We also have found that we are most successful when we build research on established relationships. Research in the context of practice requires a significant amount of knowledge and trust. Building a team that is inclusive allows for the development of collaborative resources that would not be otherwise available. Increasing collaboration requires reaching out and identifying those with an interest in research who might want to partner. In some cases, we have sought national or international partners to bring in specific knowledge, and increasing this collaborative capacity can pay significant research dividends.

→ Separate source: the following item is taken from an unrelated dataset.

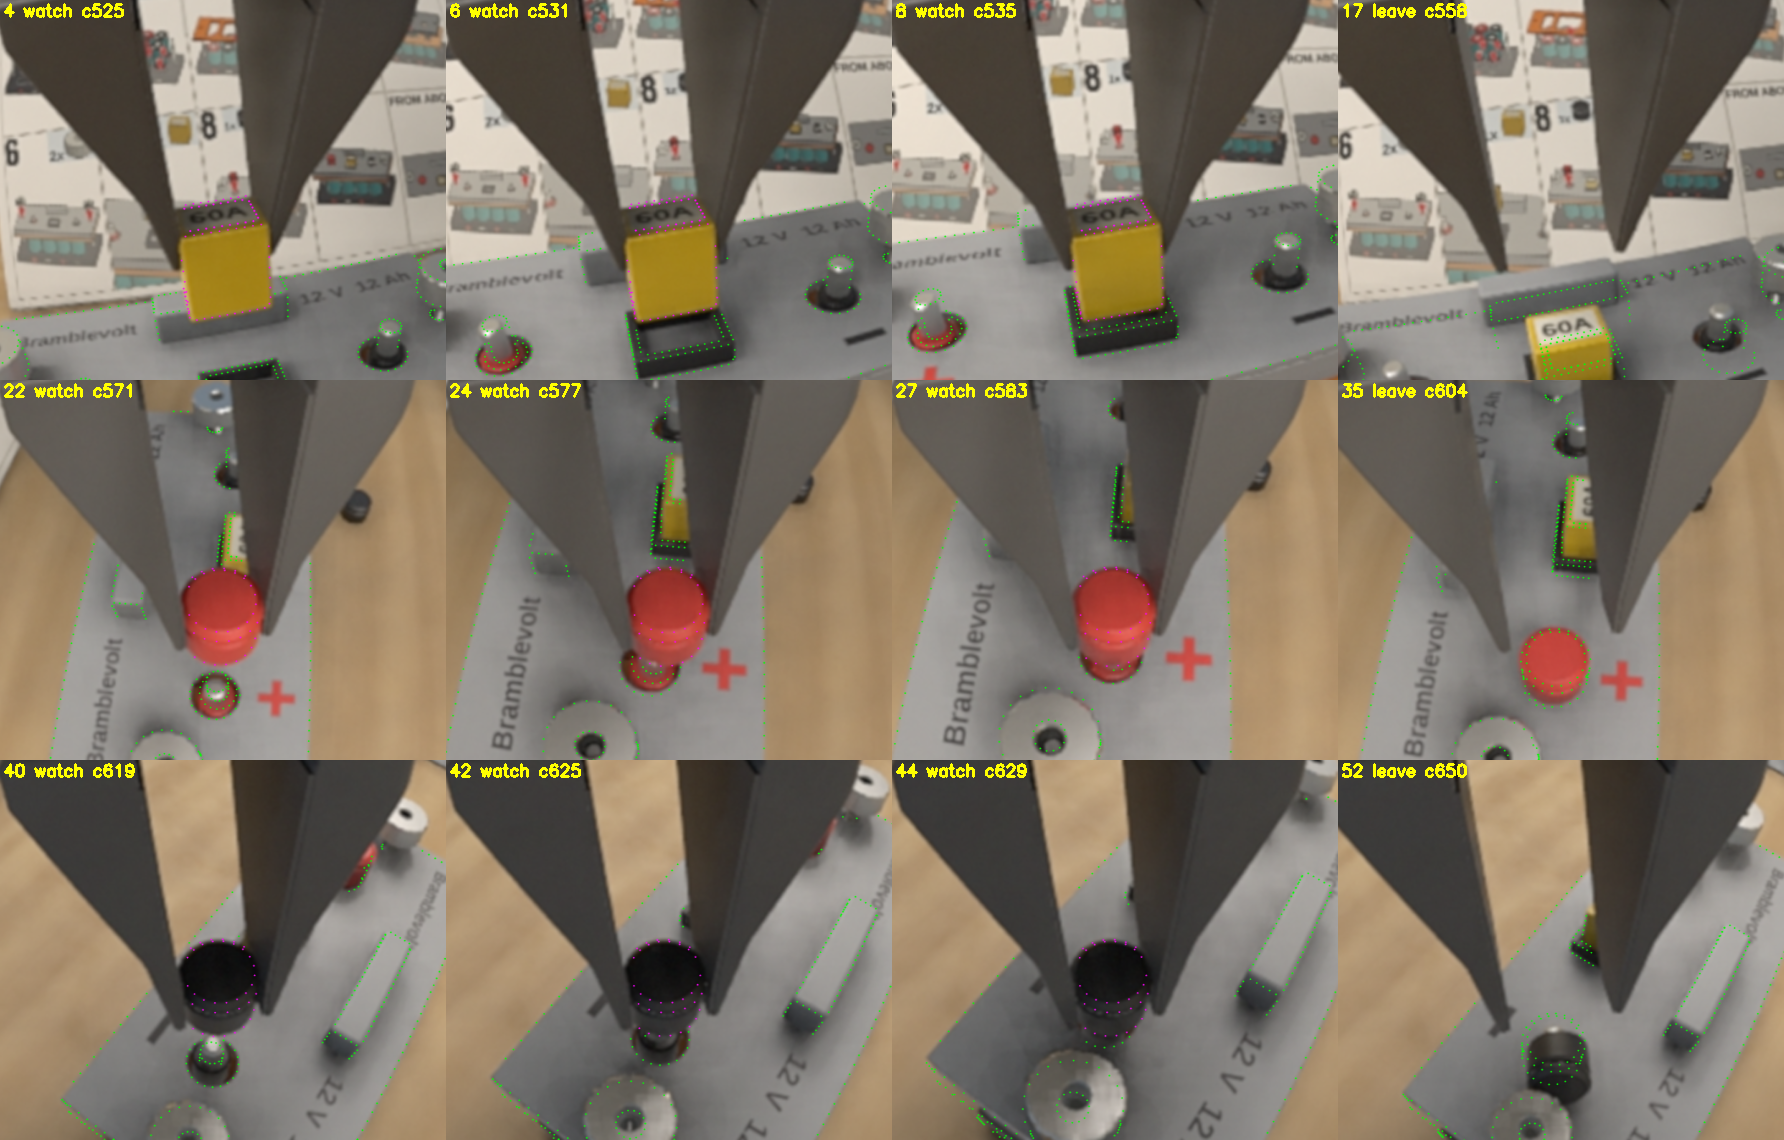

Selecting among competing projects required that we identify when there was the capacity to do things differently, while at the same time provide the opportunity to explore new and important concepts, constructs and perspectives. The domain of possible research that is important to the institution, the patients and the providers is incredibly wide, and when that research is of common interest, it is much easier to successfully test the assumptions associated with a proposed intervention. With supportive infrastructure, including data and administrative resources, additional research questions can be asked and answered even when no additional funds have been secured. In this respect, the IDEA4PS is more a laboratory than an experiment where social capital and trust are the reagents and the collaborative structure is the instrumentation. Having a solid ro-LHS with guidance and direction is incredibly beneficial in this regard.
CONCLUSIONS
We have presented the approach one academic medical center pursued to become a ro-LHS. Reframing the role of research in improving outcomes has offered our institution the ability to build the capabilities, willingness, and resources to establish a different kind of learning culture. The premise of the LHS is one that has been embraced and theoretically endorsed for years.1–3 Translation of this approach may be difficult, but we suspect that the model we have presented can be applied in other organizations. We are hopeful that our story will inspire other academic medical centers to take their operations, QI and research infrastructure and similarly leverage the potential of a ro-LHS.
ACKNOWLEDGEMENTS:
We would like to thank the OSUWMC Quality and Patient Safety department, our collaborative investigators and the IDEA4PS research team members at the Ohio State University.
FUNDING:
This work was supported by the Agency for Healthcare Research and Quality P30-HS024379 through The Ohio State University Institute for the Design of Environments Aligned For Patient Safety (IDEA4PS). However, while this research was funded by the Agency for Healthcare Research and Quality, the study sponsor had no involvement in the collection, analysis, or interpretation of data; in the writing of this manuscript; or in the decision to submit the manuscript for publication.
Footnotes
DECLARATION OF CONFLICTING INTERESTS: The Authors declare that there are no conflicts of interest.